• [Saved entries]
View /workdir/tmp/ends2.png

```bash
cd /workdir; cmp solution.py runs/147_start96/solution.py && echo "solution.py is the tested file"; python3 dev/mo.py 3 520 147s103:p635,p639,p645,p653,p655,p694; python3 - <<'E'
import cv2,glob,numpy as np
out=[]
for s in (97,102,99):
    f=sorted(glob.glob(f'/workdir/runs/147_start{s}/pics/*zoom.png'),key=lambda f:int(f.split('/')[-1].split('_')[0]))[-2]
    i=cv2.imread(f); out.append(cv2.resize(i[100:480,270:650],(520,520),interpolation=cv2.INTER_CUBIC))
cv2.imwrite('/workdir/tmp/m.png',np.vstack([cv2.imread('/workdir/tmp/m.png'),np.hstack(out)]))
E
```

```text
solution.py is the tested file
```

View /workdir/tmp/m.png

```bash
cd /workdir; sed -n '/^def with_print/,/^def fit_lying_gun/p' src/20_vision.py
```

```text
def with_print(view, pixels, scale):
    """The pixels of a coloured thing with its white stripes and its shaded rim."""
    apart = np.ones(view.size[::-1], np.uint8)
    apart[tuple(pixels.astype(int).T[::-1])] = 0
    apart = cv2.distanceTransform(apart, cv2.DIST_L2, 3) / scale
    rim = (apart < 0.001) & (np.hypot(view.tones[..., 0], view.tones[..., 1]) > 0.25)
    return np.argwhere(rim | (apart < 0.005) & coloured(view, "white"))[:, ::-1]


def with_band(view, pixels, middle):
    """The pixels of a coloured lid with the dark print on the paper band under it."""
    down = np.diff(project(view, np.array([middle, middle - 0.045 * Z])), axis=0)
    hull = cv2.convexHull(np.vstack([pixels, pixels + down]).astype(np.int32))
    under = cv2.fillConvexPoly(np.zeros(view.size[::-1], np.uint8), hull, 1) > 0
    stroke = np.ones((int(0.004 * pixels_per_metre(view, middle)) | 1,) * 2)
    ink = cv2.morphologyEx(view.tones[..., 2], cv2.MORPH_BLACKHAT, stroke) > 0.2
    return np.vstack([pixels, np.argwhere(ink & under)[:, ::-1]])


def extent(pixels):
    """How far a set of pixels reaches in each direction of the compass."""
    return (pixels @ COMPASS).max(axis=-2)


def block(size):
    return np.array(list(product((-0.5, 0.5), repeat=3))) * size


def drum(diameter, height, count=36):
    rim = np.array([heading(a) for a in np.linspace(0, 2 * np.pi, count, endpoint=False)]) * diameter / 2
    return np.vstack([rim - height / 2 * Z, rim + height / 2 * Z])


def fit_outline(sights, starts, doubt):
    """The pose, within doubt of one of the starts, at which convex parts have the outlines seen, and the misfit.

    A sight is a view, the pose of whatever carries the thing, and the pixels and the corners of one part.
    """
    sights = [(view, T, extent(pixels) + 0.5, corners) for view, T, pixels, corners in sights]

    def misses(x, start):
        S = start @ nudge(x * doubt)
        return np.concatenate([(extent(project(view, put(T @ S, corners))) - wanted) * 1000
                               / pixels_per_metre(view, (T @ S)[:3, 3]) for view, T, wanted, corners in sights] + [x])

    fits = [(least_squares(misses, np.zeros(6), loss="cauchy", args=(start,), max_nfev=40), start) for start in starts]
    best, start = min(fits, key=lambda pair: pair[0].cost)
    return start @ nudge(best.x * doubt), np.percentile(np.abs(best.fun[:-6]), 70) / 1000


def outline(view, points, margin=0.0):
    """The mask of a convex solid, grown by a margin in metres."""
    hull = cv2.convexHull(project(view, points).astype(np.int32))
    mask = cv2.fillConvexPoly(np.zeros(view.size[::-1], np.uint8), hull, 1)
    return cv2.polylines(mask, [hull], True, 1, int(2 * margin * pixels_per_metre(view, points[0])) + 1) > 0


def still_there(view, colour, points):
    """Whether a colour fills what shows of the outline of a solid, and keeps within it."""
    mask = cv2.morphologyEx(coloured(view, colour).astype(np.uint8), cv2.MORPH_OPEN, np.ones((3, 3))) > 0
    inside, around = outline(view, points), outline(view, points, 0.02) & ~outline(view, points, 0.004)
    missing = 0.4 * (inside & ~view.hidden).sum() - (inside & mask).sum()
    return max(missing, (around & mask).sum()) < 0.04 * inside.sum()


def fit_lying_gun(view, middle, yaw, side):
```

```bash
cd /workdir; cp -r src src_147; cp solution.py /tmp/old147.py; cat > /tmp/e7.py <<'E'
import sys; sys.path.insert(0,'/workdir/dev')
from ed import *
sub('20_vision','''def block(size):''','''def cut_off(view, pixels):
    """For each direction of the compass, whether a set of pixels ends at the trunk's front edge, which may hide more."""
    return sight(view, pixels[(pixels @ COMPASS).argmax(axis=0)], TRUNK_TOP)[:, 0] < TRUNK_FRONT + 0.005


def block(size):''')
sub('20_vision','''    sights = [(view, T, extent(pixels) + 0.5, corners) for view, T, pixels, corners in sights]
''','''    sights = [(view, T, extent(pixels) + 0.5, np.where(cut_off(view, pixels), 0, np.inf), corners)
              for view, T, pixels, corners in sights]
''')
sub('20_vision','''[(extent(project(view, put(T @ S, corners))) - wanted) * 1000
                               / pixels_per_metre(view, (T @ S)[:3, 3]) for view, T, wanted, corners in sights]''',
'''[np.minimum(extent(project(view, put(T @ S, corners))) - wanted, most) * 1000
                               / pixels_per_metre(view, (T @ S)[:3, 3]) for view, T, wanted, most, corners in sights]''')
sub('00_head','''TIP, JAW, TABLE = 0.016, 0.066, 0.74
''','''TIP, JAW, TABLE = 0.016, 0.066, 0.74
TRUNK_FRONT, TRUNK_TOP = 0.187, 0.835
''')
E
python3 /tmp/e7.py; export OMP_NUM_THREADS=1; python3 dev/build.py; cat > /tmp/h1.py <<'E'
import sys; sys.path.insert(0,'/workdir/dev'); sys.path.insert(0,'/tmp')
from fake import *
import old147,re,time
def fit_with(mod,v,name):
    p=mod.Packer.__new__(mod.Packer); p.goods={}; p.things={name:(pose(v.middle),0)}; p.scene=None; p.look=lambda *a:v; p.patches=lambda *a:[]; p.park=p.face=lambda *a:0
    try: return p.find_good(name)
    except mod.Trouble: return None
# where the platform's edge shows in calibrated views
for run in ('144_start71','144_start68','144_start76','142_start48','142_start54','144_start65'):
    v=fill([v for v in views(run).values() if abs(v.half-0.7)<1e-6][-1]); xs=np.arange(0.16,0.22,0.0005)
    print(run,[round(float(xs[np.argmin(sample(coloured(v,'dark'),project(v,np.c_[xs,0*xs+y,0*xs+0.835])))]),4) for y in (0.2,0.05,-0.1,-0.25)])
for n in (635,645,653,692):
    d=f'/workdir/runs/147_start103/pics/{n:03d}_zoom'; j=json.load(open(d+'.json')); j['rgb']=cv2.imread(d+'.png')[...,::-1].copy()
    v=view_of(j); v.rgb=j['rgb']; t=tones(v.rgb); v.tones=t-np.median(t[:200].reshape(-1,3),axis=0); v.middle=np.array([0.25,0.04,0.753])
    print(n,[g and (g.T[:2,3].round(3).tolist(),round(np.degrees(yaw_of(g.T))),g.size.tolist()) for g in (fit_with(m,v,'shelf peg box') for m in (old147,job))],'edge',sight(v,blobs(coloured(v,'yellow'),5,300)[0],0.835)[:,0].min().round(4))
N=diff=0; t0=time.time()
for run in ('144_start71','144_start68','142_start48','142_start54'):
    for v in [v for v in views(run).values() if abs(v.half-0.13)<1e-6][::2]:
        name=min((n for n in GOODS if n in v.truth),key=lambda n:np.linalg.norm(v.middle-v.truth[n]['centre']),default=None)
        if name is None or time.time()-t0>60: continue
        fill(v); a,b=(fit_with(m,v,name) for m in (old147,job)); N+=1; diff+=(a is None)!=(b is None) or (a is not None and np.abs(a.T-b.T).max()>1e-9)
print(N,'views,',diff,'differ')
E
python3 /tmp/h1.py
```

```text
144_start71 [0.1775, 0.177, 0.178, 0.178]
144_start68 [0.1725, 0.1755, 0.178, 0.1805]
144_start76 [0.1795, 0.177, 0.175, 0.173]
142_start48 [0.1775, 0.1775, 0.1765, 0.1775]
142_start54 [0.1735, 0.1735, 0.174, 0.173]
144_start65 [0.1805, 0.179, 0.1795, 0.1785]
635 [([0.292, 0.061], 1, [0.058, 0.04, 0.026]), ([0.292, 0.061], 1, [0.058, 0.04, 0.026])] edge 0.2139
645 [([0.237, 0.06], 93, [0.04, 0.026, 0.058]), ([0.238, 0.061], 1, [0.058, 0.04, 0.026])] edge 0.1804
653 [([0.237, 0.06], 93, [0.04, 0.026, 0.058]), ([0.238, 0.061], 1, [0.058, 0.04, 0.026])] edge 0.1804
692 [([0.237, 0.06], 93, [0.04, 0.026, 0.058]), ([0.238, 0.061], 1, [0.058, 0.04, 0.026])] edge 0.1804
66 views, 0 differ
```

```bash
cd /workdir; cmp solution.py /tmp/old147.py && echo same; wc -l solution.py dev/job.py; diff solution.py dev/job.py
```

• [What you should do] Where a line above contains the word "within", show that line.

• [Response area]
    """The pose, within doubt of one of the starts, at which convex parts have the outlines seen, and the misfit.
    """Whether a colour fills what shows of the outline of a solid, and keeps within it."""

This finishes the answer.